本木さんがそう思った理由は、妻の携帯に残った自分への未送信メールを見て憤慨している幸夫が、直後に撮影されたドキュメンタリーで、その気持ちをストレートに出してしまうからということでした。もしも自分が幸夫ならば、そのドキュメンタリーでこそ、「みるもなめらかに、なんの気持ちもかき乱されることなく、体裁を整えた愛ある言葉をたくさん語っていたと思う」と本木さんは言います。これは、常に自分以外の人を演じて生きている俳優ならではの視点でしょう。

本木さんはインタビューの中で、「どんなどうしようのなさを持っている人間でも、『世の中の見方を変えれば人間って変われるよ』と言ってあげたと思うけど、私の中の本音は、『そうそう人間って変わらないよ』というのが動かないし、どこかで、そんなことで変わったふりをしてやるけど、ほんとには変わらないという自分がいる」と語っていました。

もちろん、この映画は、大宮一家と出会ったことで幸夫が順調に再生していく、といった単純な作品にはなっていません。子供と過ごすことで、徐々に幸夫の心が澄んでいき、このまま再生するのでは……と思いきや、幸夫の「清くなさ」が顔を出し、すんなりと成長はさせてもらえないのです。こうした描写があることはフィクションとして信頼できますし、その後、もう一度再生するチャンスが訪れるのもフィクションらしい良いところだと思います。
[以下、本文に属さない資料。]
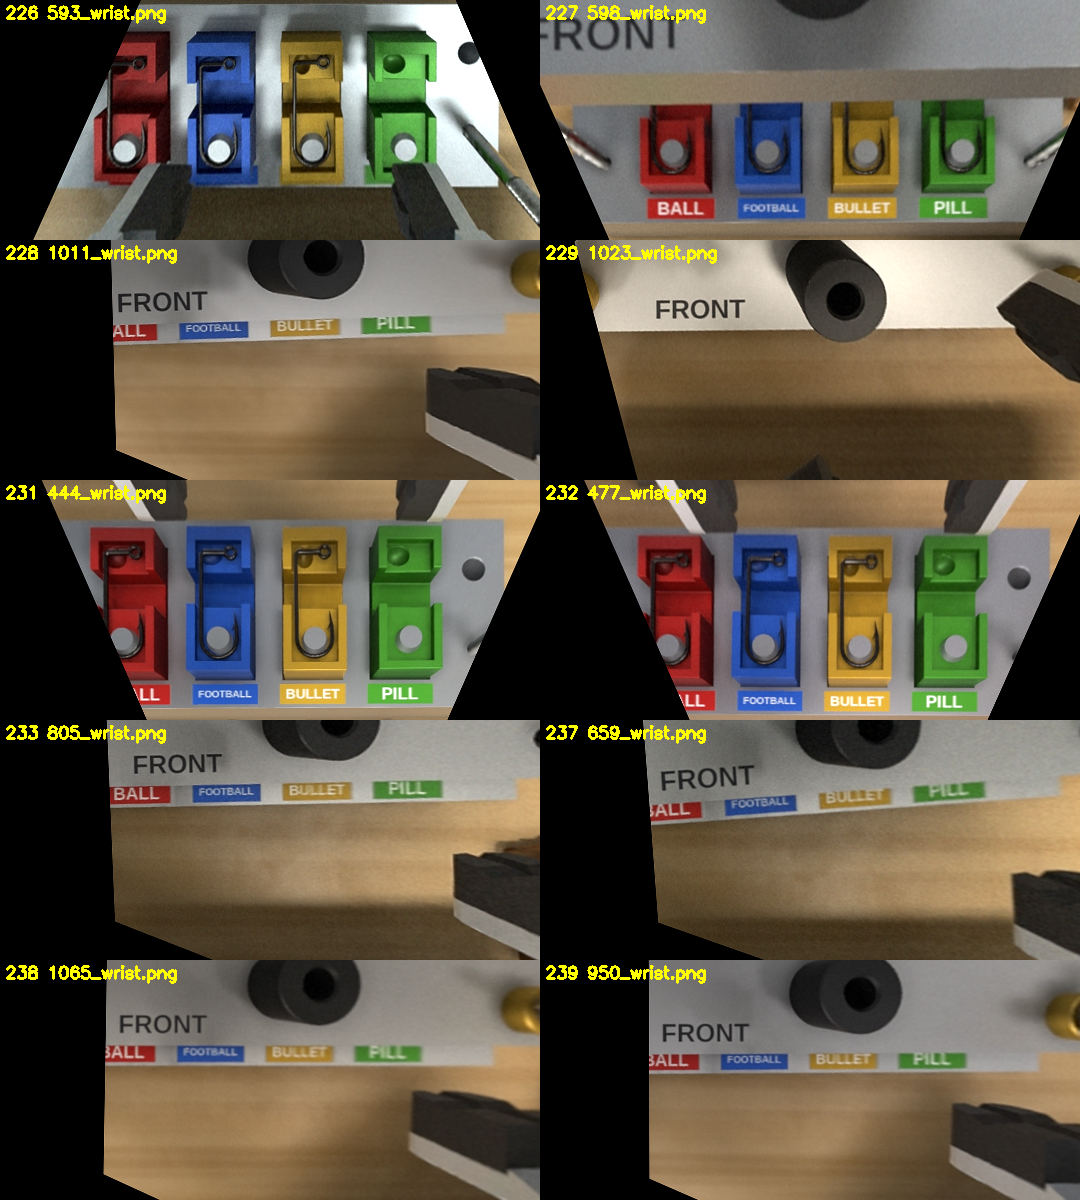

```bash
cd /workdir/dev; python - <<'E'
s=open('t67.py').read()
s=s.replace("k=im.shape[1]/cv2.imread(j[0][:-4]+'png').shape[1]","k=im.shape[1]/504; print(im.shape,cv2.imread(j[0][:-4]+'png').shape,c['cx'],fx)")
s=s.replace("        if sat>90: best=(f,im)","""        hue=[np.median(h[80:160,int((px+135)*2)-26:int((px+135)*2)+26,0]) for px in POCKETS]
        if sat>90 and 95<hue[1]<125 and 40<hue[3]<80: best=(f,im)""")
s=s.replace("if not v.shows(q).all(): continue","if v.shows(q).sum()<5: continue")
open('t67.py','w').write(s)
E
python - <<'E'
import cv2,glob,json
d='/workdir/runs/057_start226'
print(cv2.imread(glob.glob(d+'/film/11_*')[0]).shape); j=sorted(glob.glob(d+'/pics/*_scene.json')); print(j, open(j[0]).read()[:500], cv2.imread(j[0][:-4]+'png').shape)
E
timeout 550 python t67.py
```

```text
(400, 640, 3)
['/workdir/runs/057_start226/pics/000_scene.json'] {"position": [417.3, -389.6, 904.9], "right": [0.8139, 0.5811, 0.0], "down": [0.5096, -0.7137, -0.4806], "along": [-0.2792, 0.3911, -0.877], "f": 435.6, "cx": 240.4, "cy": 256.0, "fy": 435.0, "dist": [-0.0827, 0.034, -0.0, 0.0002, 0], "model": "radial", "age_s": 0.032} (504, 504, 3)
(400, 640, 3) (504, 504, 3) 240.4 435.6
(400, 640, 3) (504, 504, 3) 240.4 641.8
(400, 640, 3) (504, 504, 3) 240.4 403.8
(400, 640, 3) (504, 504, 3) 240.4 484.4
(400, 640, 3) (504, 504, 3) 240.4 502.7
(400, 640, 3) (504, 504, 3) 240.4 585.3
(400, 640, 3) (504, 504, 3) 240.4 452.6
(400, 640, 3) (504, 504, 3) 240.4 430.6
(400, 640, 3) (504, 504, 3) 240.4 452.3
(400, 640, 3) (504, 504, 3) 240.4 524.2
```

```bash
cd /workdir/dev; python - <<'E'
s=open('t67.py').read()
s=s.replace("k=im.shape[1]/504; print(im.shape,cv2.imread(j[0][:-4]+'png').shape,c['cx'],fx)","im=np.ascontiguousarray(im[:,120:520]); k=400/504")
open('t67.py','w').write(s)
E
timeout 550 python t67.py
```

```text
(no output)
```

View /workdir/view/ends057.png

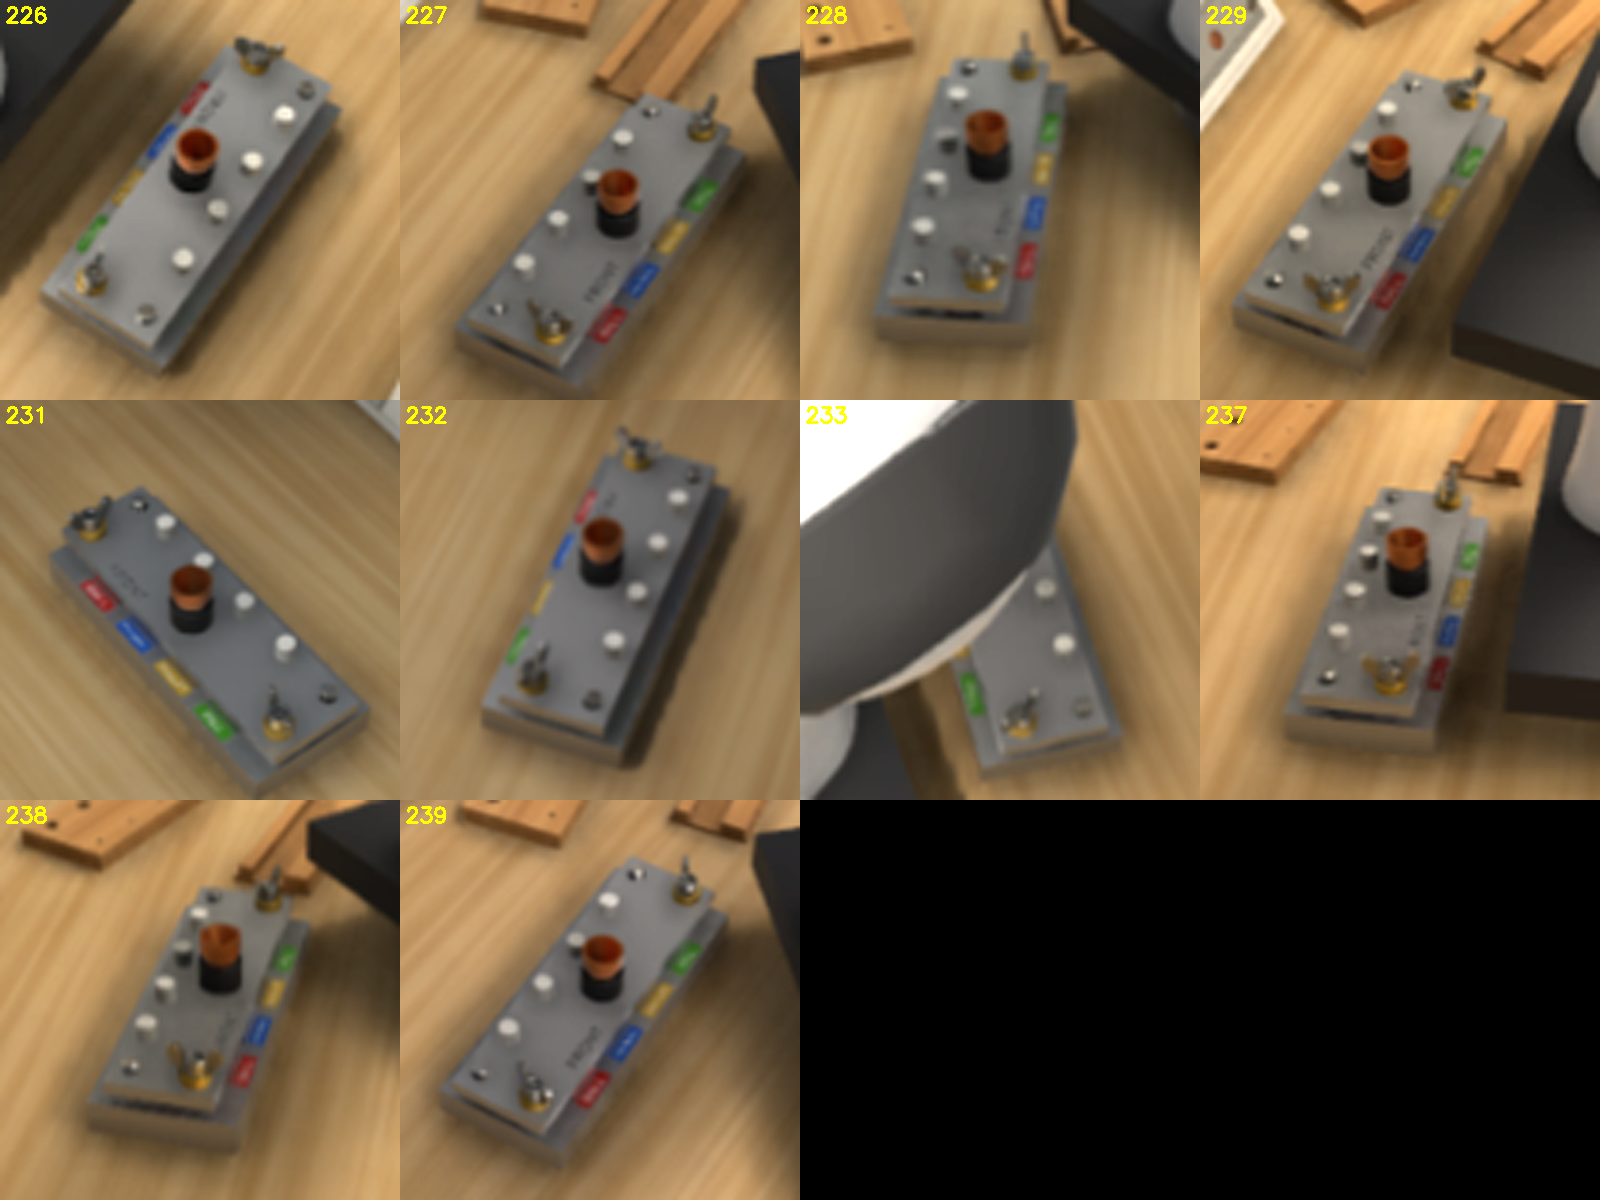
しかし、純粋無垢な陽一くんであれば、妻への思いを断ち切った後に新たに愛する人が現れても、私たちは彼の新しい門出を祝福できるのに、自意識が強く卑屈な幸夫に同じことがあっても簡単には祝福できません。本当に幸夫のような人がいたとき、妻の死に向き合い変化しつつも、しばらくしたら、また同じような人生を繰り返すんじゃないか、と私自身も考えてしまいました。その疑念は、本木さんと同じく「自分よりも幸夫のほうが清い」という気持ちも芽生えさせます。物語のように、世の中はすっきりといかないという気持ちがあるから、自分は複雑で清くはないと思ってしまうのです。